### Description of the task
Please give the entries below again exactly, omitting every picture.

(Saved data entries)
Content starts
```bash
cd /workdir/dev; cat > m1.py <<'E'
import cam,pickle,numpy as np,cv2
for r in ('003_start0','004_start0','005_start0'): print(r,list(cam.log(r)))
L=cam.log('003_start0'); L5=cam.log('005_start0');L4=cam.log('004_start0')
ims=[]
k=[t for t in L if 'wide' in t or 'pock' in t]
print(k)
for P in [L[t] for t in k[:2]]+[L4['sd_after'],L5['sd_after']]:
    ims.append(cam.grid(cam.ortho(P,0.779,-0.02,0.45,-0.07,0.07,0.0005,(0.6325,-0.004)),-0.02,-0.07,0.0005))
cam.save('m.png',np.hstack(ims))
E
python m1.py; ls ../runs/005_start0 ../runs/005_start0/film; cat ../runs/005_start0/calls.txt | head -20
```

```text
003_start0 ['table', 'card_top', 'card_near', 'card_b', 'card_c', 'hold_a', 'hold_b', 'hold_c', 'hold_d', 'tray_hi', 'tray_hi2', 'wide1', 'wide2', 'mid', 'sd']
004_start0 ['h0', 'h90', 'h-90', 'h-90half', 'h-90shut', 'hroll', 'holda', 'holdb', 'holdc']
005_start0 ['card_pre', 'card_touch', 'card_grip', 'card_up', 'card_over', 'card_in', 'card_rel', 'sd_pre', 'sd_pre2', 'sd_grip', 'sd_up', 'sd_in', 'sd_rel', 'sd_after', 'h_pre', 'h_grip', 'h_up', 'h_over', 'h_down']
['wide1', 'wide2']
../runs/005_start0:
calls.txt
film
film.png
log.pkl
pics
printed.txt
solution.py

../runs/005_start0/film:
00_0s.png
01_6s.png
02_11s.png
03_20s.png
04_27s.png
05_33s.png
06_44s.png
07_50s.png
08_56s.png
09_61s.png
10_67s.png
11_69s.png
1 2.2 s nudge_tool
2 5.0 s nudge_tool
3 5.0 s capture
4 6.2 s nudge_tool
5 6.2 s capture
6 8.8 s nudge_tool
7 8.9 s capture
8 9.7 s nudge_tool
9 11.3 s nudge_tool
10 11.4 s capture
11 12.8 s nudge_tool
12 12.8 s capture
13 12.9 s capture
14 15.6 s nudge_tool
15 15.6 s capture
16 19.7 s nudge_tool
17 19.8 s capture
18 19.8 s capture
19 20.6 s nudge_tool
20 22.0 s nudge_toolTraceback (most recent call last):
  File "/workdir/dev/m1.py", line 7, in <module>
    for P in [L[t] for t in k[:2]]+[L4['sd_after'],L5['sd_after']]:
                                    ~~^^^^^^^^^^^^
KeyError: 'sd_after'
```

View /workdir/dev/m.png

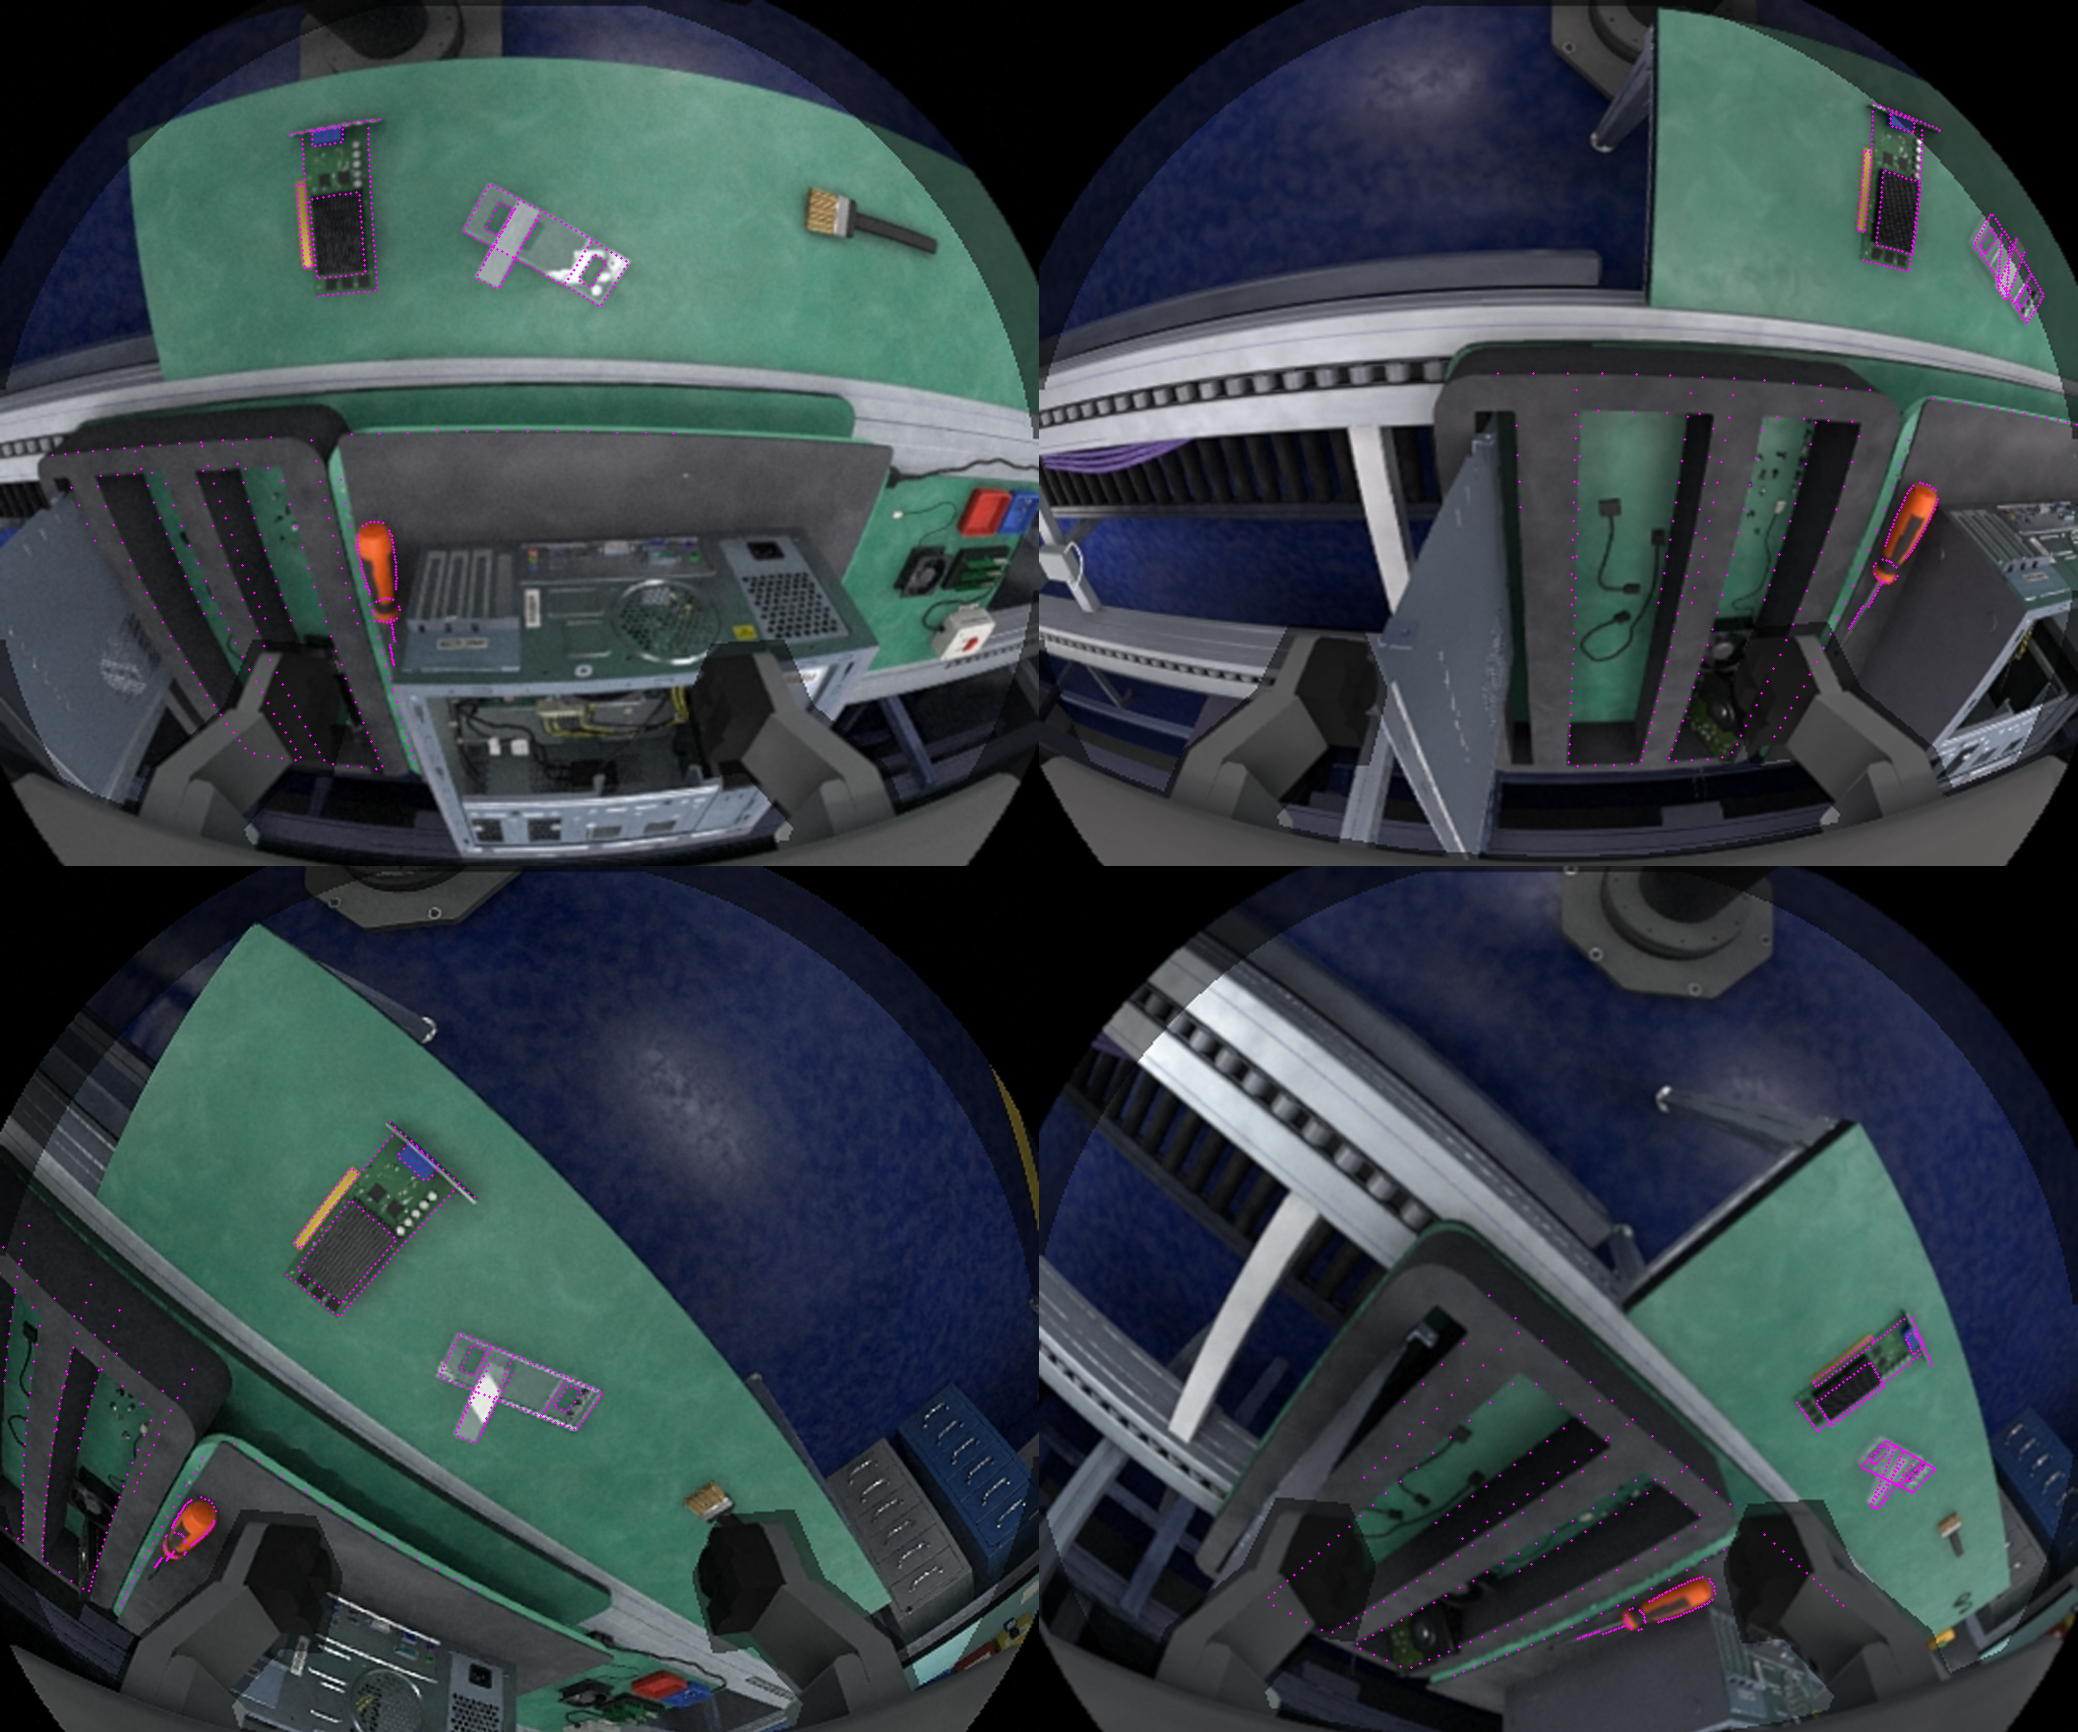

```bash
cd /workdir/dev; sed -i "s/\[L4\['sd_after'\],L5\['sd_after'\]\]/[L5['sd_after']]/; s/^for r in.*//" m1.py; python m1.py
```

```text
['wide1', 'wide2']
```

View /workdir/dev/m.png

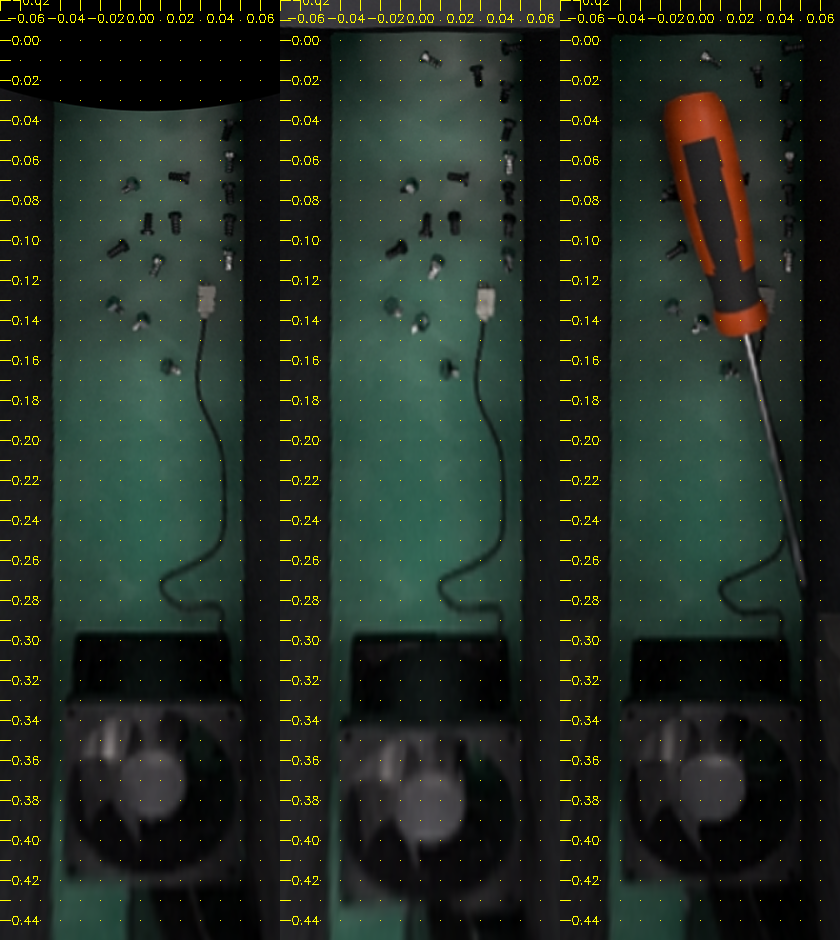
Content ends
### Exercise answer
```bash
cd /workdir/dev; cat > m1.py <<'E'
import cam,pickle,numpy as np,cv2
for r in ('003_start0','004_start0','005_start0'): print(r,list(cam.log(r)))
L=cam.log('003_start0'); L5=cam.log('005_start0');L4=cam.log('004_start0')
ims=[]
k=[t for t in L if 'wide' in t or 'pock' in t]
print(k)
for P in [L[t] for t in k[:2]]+[L4['sd_after'],L5['sd_after']]:
    ims.append(cam.grid(cam.ortho(P,0.779,-0.02,0.45,-0.07,0.07,0.0005,(0.6325,-0.004)),-0.02,-0.07,0.0005))
cam.save('m.png',np.hstack(ims))
E
python m1.py; ls ../runs/005_start0 ../runs/005_start0/film; cat ../runs/005_start0/calls.txt | head -20
```

```text
003_start0 ['table', 'card_top', 'card_near', 'card_b', 'card_c', 'hold_a', 'hold_b', 'hold_c', 'hold_d', 'tray_hi', 'tray_hi2', 'wide1', 'wide2', 'mid', 'sd']
004_start0 ['h0', 'h90', 'h-90', 'h-90half', 'h-90shut', 'hroll', 'holda', 'holdb', 'holdc']
005_start0 ['card_pre', 'card_touch', 'card_grip', 'card_up', 'card_over', 'card_in', 'card_rel', 'sd_pre', 'sd_pre2', 'sd_grip', 'sd_up', 'sd_in', 'sd_rel', 'sd_after', 'h_pre', 'h_grip', 'h_up', 'h_over', 'h_down']
['wide1', 'wide2']
../runs/005_start0:
calls.txt
film
film.png
log.pkl
pics
printed.txt
solution.py

../runs/005_start0/film:
00_0s.png
01_6s.png
02_11s.png
03_20s.png
04_27s.png
05_33s.png
06_44s.png
07_50s.png
08_56s.png
09_61s.png
10_67s.png
11_69s.png
1 2.2 s nudge_tool
2 5.0 s nudge_tool
3 5.0 s capture
4 6.2 s nudge_tool
5 6.2 s capture
6 8.8 s nudge_tool
7 8.9 s capture
8 9.7 s nudge_tool
9 11.3 s nudge_tool
10 11.4 s capture
11 12.8 s nudge_tool
12 12.8 s capture
13 12.9 s capture
14 15.6 s nudge_tool
15 15.6 s capture
16 19.7 s nudge_tool
17 19.8 s capture
18 19.8 s capture
19 20.6 s nudge_tool
20 22.0 s nudge_toolTraceback (most recent call last):
  File "/workdir/dev/m1.py", line 7, in <module>
    for P in [L[t] for t in k[:2]]+[L4['sd_after'],L5['sd_after']]:
                                    ~~^^^^^^^^^^^^
KeyError: 'sd_after'
```

View /workdir/dev/m.png


```bash
cd /workdir/dev; sed -i "s/\[L4\['sd_after'\],L5\['sd_after'\]\]/[L5['sd_after']]/; s/^for r in.*//" m1.py; python m1.py
```

```text
['wide1', 'wide2']
```

View /workdir/dev/m.png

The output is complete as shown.